Muslim culture was of great interest in the Age of Enlightenment. Walter in his tragedy Magomet (the complete name: Fanatism and Prophet Magomet), Montesque in the Persian Letters, Diderot in the Unmodest Treasures identified issues which were very interesting to their contemporaries. For Europe of the 18th century the Muslim East was seen as a place of absolutism and endless reaction, but after publication of the Thousand and One Nights by A. Gallan in 1704-1708 all European philosophers, writers and poets were enthusiastic about Muslim culture.
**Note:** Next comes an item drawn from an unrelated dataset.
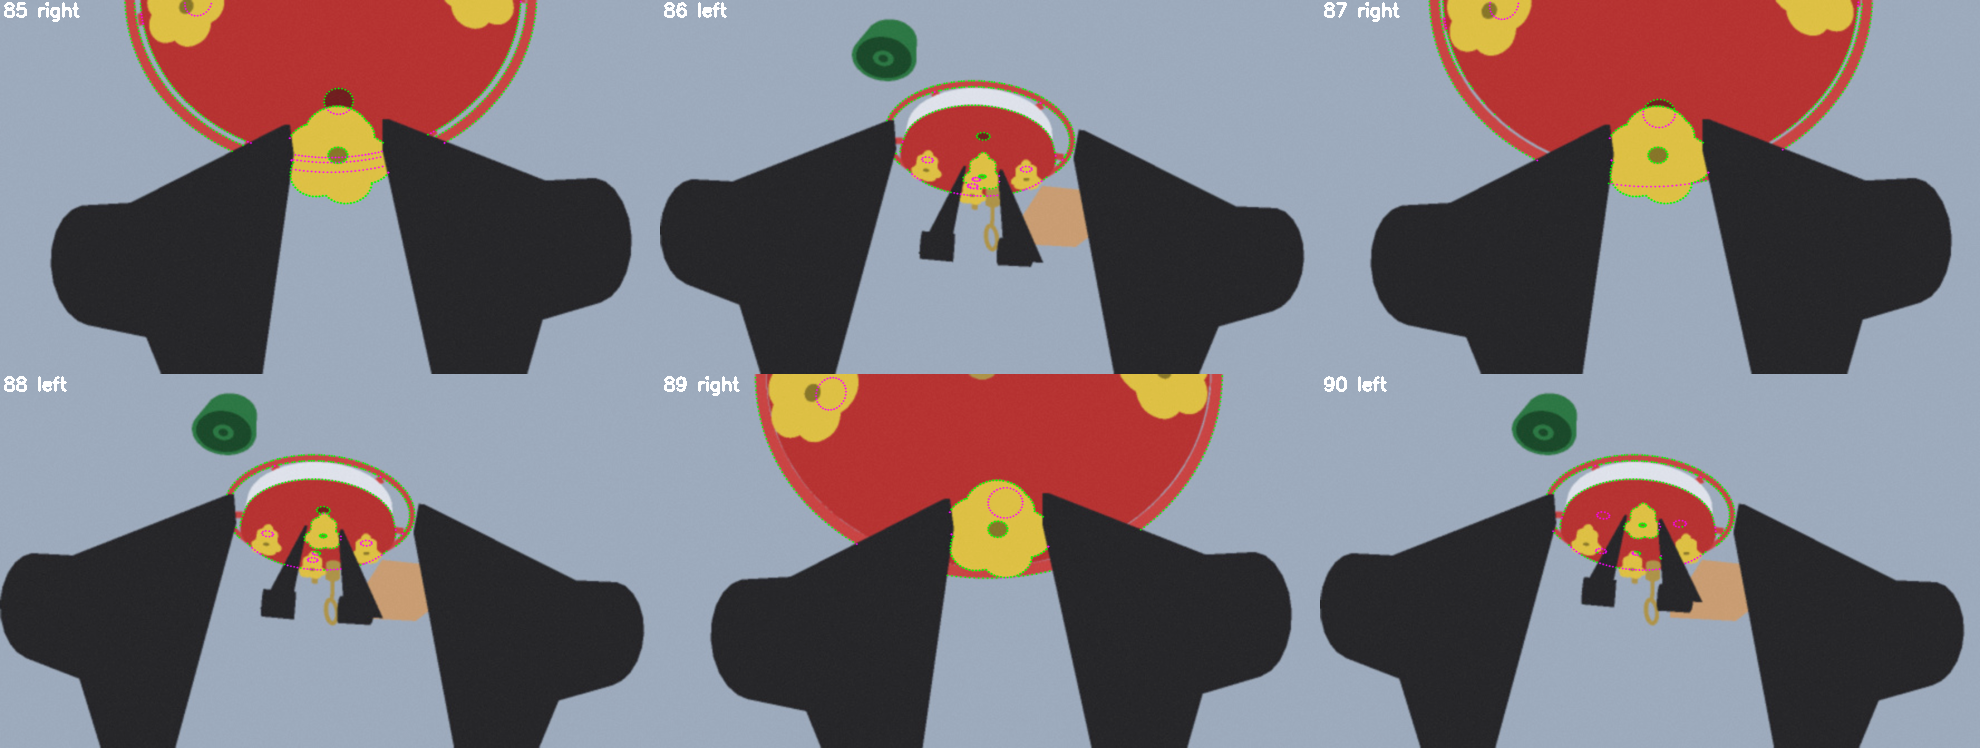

For Europe the East became a source of the romantic, exotic and erotic.
In the 19th century a great wave of European immigrants — military people, merchants, missionaries, administrators and scholars — coming from the West opened broad possibilities for introducing that new world. The circle of knowledge about life in Muslim countries, about their culture and religion, broadened rapidly. Interest in the Muslim countries was practical in nature, for the origin of Islamology as an independent scientific discipline was connected with the history of colonial conquest.
The great Russian religious philosopher, V. Solovev, wrote about the influence of the religious philosophy of Islam on the cultural history of Western countries. He said that in the development of the history of humanity there are three forces: the first would like to subdue humankind to God; the second would skip "the unity of the world" and give freedom to the individual form of life; the third would reconcile the unity of God with individual freedom. In the modern world, according to Solovev, these forces exist in three historical cultures: the first is the Arabian East, the second is Western civilization, and the third is Slavonic.
The modern relation between the West and the East is a dialogue between two great religions. Now, we begin to see the unity of humankind and of religions. Strengthening and developing cultural connections will both promote, and depend upon, cooperation between Muslim and European cultures.